14. The apparatus according to any of claims 11 to 12, further comprising means for adding the power headroom field to a power headroom control element and setting the indicator to another specific value to indicate that the transmit power field is not included if it is determined that the transmit power field is not to be sent.

15. The apparatus according to any of claims 11 to 12, further comprising means for setting the indicator to another specific value to indicate that an associated transmit power field is not included in the power headroom control element if it is determined that the power headroom is to be prepared based on a virtual transmission.

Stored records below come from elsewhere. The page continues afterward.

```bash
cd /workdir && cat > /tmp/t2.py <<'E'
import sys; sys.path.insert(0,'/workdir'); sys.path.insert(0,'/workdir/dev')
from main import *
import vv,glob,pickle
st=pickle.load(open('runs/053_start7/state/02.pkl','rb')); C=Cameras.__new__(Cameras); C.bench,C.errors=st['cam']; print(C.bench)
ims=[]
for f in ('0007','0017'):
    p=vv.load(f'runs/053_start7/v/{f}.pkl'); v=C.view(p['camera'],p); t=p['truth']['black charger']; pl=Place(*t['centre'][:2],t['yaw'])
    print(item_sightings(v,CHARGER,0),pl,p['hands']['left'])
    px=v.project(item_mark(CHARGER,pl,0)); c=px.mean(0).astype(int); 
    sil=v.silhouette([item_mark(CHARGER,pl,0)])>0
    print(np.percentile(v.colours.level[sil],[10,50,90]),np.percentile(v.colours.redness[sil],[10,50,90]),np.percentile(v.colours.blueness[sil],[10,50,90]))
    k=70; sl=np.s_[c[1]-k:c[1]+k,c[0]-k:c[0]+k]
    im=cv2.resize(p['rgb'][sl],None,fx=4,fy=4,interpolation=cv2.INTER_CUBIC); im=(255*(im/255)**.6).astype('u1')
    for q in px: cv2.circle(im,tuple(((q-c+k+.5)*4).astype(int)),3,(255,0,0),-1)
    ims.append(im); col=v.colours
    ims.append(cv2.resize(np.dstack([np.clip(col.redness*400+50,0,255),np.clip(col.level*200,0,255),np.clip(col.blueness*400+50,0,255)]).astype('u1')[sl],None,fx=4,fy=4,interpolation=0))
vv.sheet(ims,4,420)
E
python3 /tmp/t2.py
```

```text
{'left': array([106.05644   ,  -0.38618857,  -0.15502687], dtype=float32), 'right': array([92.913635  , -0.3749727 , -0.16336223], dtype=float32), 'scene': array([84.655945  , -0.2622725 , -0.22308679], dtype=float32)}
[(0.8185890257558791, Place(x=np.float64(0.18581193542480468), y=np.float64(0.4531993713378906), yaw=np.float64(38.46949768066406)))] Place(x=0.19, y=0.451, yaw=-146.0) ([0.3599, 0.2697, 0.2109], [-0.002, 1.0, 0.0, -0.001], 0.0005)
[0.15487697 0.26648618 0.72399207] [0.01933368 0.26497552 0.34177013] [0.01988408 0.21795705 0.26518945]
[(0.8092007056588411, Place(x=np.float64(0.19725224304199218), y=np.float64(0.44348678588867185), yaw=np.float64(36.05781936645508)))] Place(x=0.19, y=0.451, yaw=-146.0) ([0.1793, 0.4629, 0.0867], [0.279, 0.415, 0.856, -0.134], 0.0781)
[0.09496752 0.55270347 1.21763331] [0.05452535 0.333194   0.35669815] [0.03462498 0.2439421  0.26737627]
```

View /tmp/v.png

16. An arrangement in a base station in a radio access network, RAN, for handling power information received from a user equipment, UE, comprising a received power headroom report of a power headroom control element, the arrangement comprising:

means for receiving a power headroom control element from a user equipment, UE, the power headroom control element containing power headroom information in a power headroom field in the power headroom control element;

means for determining whether a value in an indicator field (920) associated with a power headroom field (910) of the received power headroom control element is set to a specific value indicating that a transmit power field (930) associated with the power headroom field (910) is contained in the power headroom control element; and

means for reading the transmit power field (930) if the value of the indicator field (920) is set to the specific value.

17. The apparatus of claim 16, wherein if it is determined that the value of the indicator field (920) is set to another specific value, the power headroom report is prepared based on a dummy transmission and does not contain an associated transmission power field.